In-depth reviews

Mazda CX-30 SUV - Interior & comfort

The Mazda CX-30's interior feels both elegant and sporty

Carbuyer Rating

4.0 out of 5

Interior & comfort Rating

4.5 out of 5

The CX-30 is fitted with relatively firm suspension, which is noticeable around town where it occasionally sends bumps into the car. At speed it works better, smoothing the road more effectively and making the Mazda a competent motorway cruiser.

We were impressed by the Mazda 3's interior and the CX-30 is no different, sitting above mainstream rivals like the Toyota CH-R in that regard. The level of quality its plush materials and neat design convey is impressive, while buttons and switches are easy to find and satisfying to use.

Mazda CX-30 dashboard

With a sleek, wing-like design, the CX-30's dashboard doesn't feel at all like the traditional, upright console found in traditional SUVs. There are no panels filled with buttons either; most of the car's settings are taken care of by navigating menus using a large control wheel on the central console. The result is attractive and unfussy, while a sporty and ergonomic steering wheel reminds you of the emphasis Mazda places on the driving experience.

Equipment

Trim levels for the CX-30 closely resemble those of the Mazda3. The entry-level trim is called SE-L and comes with a generous specification that includes an 8.8-inch TFT colour touchscreen display with standard navigation and Bluetooth, plus Apple CarPlay and Android Auto. Other standard features include LED headlamps and rear lights, 16-inch alloy wheels, rear parking sensors, a Head-Up Display with Traffic Sign Recognition, manual air-conditioning and 60:40 split rear seats. Standard driver assistance tech also includes radar cruise control with Stop & Go function, Blind Spot Monitoring and Lane-Keep Assist.

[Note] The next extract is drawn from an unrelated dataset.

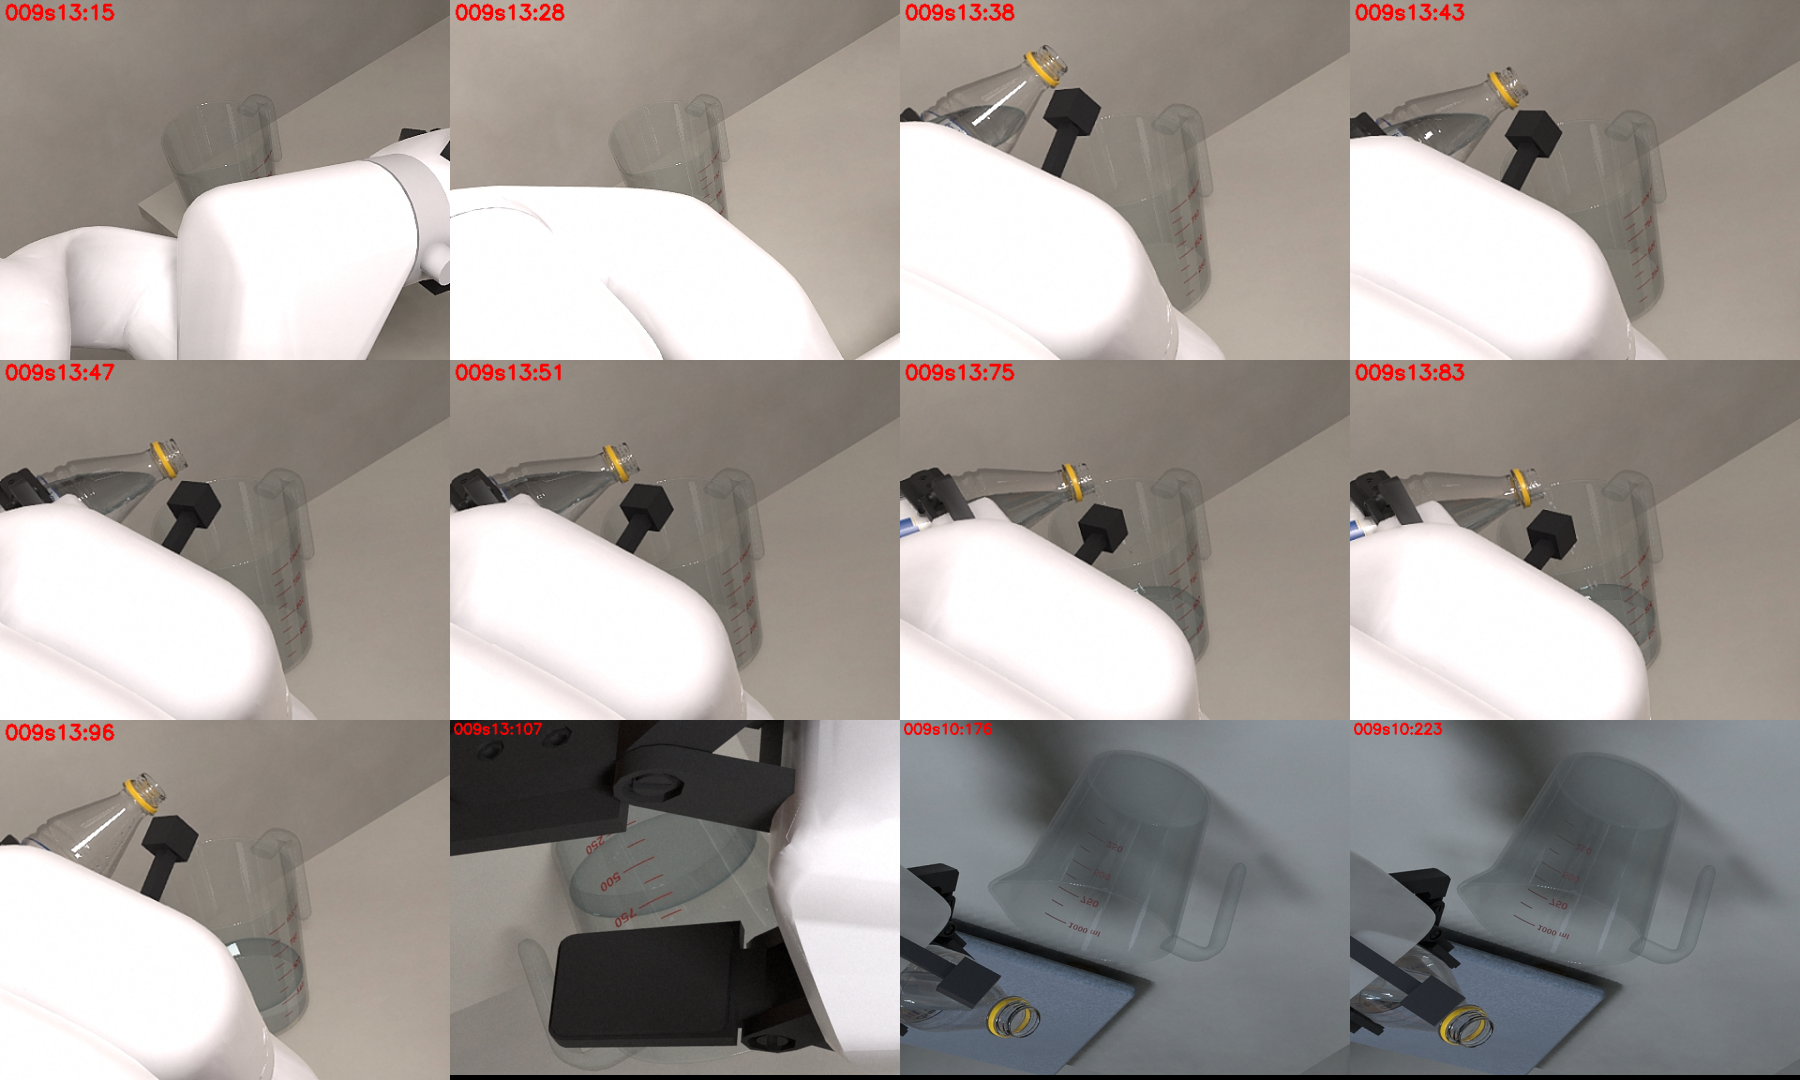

Next up is the SE-L Lux trim, which adds front parking sensors, a reversing camera, powered tailgate, heated front seats, keyless entry, a CD player and dual zone climate control.

For a bit more visual impact the Sport Lux grade adds 18-inch alloy wheels and a black gloss grille, plus adaptive LED headlamps and LED running lights, privacy glass, powered sunroof and paddle-shift control for auto versions. GT Sport trim adds electric driver seat adjustment, leather upholstery and a 12-speaker sound system upgrade. The range-topper is the GT Sport Tech trim level, which comes with 360-degree cameras, Front Cross Traffic Alert and driver monitoring.

Options

Mazda typically doesn't offer anything like the number of options you'll find in an Audi or BMW brochure, instead encouraging owners to pick the most suitable trim level. Metallic and special paint colours cost extra, though, along with approved accessories like bike racks and roof boxes.